Pendant deux ans et demi, une trentaine d’experts français et européens ont analysé 4 500 publications scientifiques pour faire un état des lieux de la littérature sur les usages, les propriétés et les impacts du plastique dans l’agriculture et l’alimentation. Les résultats de ce travail, coordonné par le CNRS et l’Inrae, ont été présentés vendredi 23 mai 2025.
« Indispensables à la diffusion de l’alimentation »

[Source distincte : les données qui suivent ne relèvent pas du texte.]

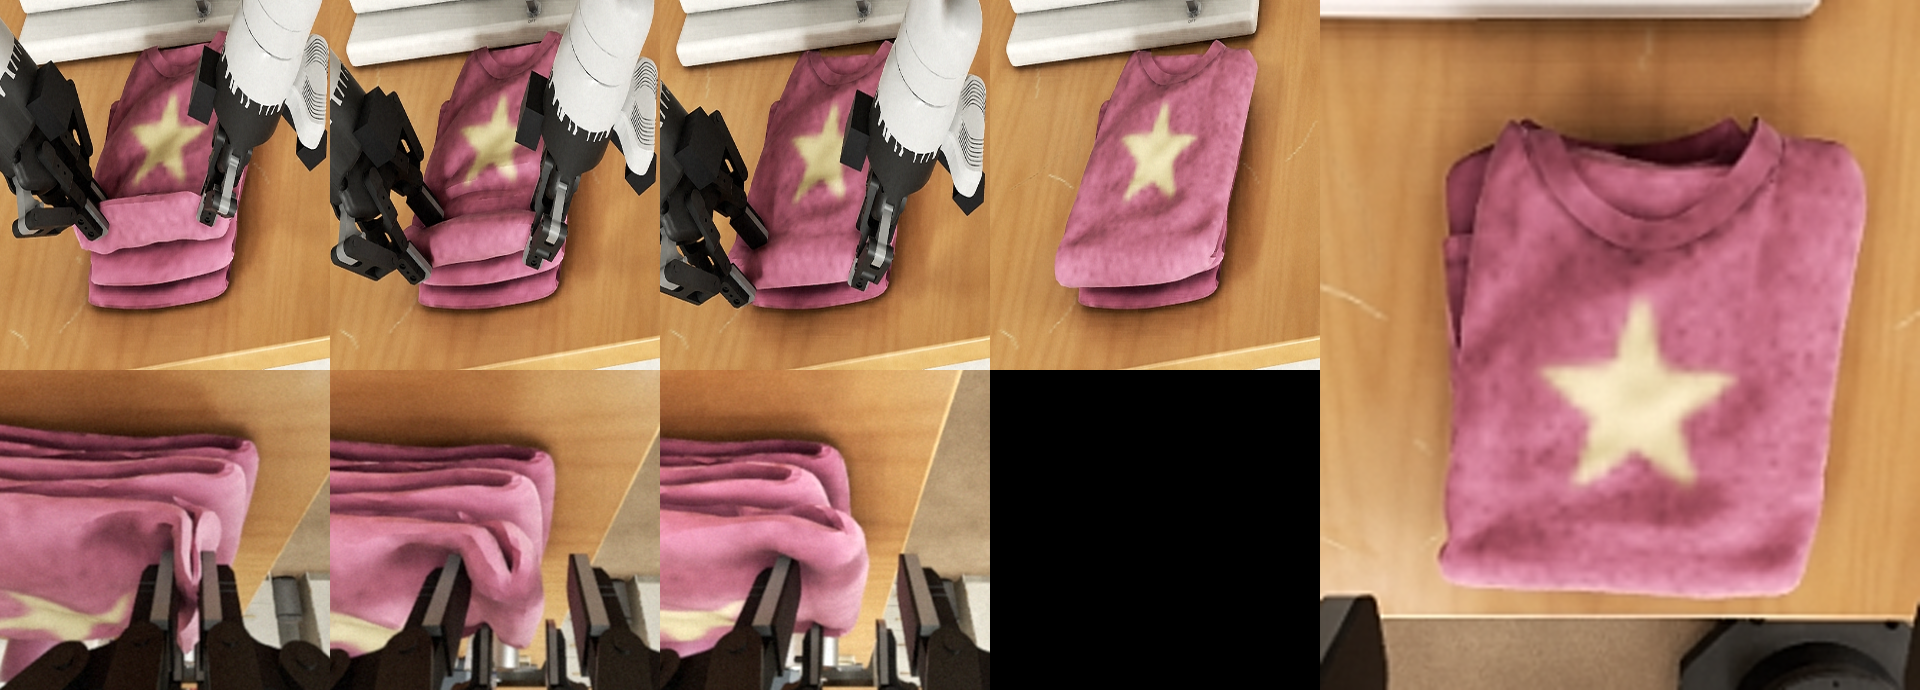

« Dans les années 1930, les plastiques deviennent indispensables à la diffusion de l’alimentation moderne et contribuent à changer la façon dont nous mangeons, plus individuelle et plus nomade », explique le sociologue Baptiste Monsaingeon, pilote scientifique de l’étude pour le CNRS.
Après la Seconde Guerre mondiale, l’utilisation du plastique continue son expansion, sous l’impulsion de l’industrie de la pétrochimie, alors en pleine croissance et qui cherche des débouchés au pétrole. « La légèreté, la robustesse, le faible coût expliquent la prédominance du plastique. Les plastiques se sont rendus indispensables et semblent désormais indispensables », poursuit-il.
Enrichi d'additifs
Aujourd’hui, d’après cette expertise, 20 % du plastique consommé en France, soit 6,4 millions de tonnes, est affecté aux secteurs agricole et alimentaire. 91 % servent à l’emballage et au transport des aliments et de boissons et 9 % à l’agriculture. Il est utilisé par exemple pour la conservation des fourrages (les films étirables pour l’enrubannage, les bâches pour couvrir l’ensilage, les ficelles pour maintenir les bottes de foin ou de paille…), pour protéger les cultures (bâches, serres…) et majoritairement pour l’élevage, notamment dans les bâtiments (revêtement des sols, enveloppe des bâtiments…).
Collecte record de plastiques agricoles en 2024 (31/01/2025)
Selon les utilisations, le plastique va être enrichi d’additifs. « Dans l’agriculture, par exemple, on utilise des additifs pour que les films utilisés dans les serres aient des propriétés radiométriques spécifiques et fassent passer seulement certains rayonnements lumineux au niveau des cultures. Dans l’alimentaire, on ajoute, par exemple, des films barrières à l’oxygène pour éviter l’oxydation des aliments », illustre Sophie Duquesne, chimiste spécialisée en sciences des matériaux et pilote scientifique pour le CNRS.
Des conséquences sur l’environnement et la santé
Les substances chimiques utilisées dans le plastique vont ensuite se propager, au fur et à mesure que le plastique lui-même se répand. Lorsqu’il se dégrade, le plastique va se fragmenter en micro et nanoparticules, et passe ainsi dans l’environnement. Selon cette expertise, « tous les sols, urbains, agricoles et même les plus reculés comme les déserts, sont contaminés ». Pour les sols agricoles, l’étude estime qu’un kilogramme de sol (poids sec) continent 1 000 microplastiques. « Les sols sont, en termes de tonnage, plus contaminés que les océans », souligne Muriel Mercier-Bonin, directrice de recherche à l’unité de toxicologie alimentaire à Toulouse et pilote scientifique pour l'Inrae.
Les particules de plastiques opèrent alors comme un « cheval de Troie » pour la propagation des additifs jusque dans les fluides humains, avec des risques pour la santé. « On évalue à 16 000 le nombre de substances chimiques présentes dans les additifs. On ne connaît que 25 % de ces substances et de leurs impacts sur la santé et seules 6 % sont réglementées », poursuit la chercheuse. Parmi elles, figurent le bisphénol A et les phtalates, classés comme perturbateurs endocriniens. Ils induisent notamment des troubles du développement, de la reproduction, de l’asthme, des cancers, des maladies cardiovasculaires, du diabète, de l’obésité, des troubles neurologiques…
Germination et photosynthèse altérées
Outre l’effet sur la santé humaine, ces particules de plastiques présentent dans les sols vont également pénaliser les cultures. « Les rendements vont diminuer, notamment car les particules de plastiques altèrent la germination et la photosynthèse. Selon certaines études, pour le blé, la pollution aux plastiques entraînerait une perte de production en Europe entre 10 millions et 40 millions de tonnes par an », précise Muriel Mercier-Bonin.
Les scientifiques ayant rédigé cette expertise concluent à la nécessité de réduire la production de plastiques, quand les efforts actuels se concentrent davantage sur le recyclage, qui « renforce l’idée que consommer du plastique reste acceptable ».